Корона мечей
Шрифт:
Внезапно разрозненные части головоломки встали на свои места, и брови у Сине снова полезли на лоб. Сходится, все сходится. Кровь отхлынула от лица, руки и ноги неожиданно заледенели. Запечатано Пламенем. Она сказала, что сохранит все, что узнает, в своем сердце, но тогда она еще ничего не понимала. В тот момент, когда логическая цепочка завершилась, ей стало просто страшно, но уже через мгновение ее охватил ужас. Ей не справиться с этим в одиночку. Но кто ей поможет? С учетом всех обстоятельств – кто? Ответ на этот вопрос оказался не столь уж труден. Для того чтобы взять себя в руки, потребовалось немного времени, но она покинула свои комнаты и вообще апартаменты Белых гораздо быстрее обычного.

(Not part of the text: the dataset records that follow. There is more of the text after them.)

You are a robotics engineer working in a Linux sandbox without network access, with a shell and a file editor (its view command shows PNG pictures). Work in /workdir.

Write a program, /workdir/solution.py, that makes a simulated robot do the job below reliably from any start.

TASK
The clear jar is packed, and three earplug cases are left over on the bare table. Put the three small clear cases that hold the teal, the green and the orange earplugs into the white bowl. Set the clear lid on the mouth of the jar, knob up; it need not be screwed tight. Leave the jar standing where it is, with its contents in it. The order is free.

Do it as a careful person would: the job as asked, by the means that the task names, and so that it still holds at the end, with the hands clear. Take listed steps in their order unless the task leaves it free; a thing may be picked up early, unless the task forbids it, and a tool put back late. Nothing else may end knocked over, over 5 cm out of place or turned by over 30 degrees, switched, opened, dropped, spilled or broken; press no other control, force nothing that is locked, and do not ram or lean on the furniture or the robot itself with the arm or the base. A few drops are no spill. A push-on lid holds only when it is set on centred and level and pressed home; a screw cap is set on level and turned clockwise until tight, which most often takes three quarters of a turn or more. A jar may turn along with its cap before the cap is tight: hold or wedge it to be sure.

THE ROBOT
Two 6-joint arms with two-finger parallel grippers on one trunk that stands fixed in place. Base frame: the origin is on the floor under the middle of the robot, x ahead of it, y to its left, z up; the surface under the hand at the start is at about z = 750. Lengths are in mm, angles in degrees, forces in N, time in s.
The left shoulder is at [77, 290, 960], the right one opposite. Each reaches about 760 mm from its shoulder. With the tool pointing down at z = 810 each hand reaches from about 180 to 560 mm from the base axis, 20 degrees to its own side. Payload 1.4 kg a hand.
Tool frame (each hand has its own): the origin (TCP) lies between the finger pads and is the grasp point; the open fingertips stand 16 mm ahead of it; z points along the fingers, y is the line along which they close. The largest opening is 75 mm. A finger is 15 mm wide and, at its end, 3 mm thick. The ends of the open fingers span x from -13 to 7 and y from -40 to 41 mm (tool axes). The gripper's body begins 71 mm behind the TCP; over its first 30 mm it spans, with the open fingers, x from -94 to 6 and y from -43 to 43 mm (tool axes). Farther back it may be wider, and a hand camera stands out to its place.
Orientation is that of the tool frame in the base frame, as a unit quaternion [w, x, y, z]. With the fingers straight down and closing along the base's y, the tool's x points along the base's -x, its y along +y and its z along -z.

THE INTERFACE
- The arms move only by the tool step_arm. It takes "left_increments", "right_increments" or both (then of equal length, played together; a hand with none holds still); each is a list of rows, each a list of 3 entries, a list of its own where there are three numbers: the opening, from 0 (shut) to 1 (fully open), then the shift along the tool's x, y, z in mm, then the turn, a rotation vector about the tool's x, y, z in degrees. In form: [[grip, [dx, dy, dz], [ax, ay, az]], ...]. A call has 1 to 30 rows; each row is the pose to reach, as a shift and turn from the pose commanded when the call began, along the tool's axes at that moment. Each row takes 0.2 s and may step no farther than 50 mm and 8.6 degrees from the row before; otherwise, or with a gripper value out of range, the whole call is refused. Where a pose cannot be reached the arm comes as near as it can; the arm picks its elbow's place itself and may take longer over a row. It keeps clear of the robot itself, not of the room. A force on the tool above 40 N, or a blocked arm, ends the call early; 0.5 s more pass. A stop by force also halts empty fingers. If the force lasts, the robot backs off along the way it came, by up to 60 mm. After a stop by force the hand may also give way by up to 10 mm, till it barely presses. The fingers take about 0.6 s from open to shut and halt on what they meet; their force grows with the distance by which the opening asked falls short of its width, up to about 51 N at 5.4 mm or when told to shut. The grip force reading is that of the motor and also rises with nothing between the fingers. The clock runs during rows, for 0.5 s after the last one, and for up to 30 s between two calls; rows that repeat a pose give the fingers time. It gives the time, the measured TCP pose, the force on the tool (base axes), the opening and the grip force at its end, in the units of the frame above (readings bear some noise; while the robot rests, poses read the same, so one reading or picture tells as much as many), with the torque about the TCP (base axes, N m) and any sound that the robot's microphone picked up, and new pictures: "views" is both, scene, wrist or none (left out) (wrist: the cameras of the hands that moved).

Слуги, как всегда, сновали по коридорам –
Еще вчера, Сине не сомневалась, сестры из разных Айя относились друг к другу вполне дружелюбно. Принято думать, что Белые стараются не поддаваться эмоциям, но она никогда не считала, что это означает ослепнуть и оглохнуть. Всеобщая подозрительность привела к тому, что атмосфера в Башне заметно сгустилась. Такое случалось и прежде, к несчастью, сама нынешняя Амерлин способствовала этому своими грубыми, резкими поступками, а слухи о Логайне лишь усугубили положение, но так, как этим утром, еще никогда не бывало.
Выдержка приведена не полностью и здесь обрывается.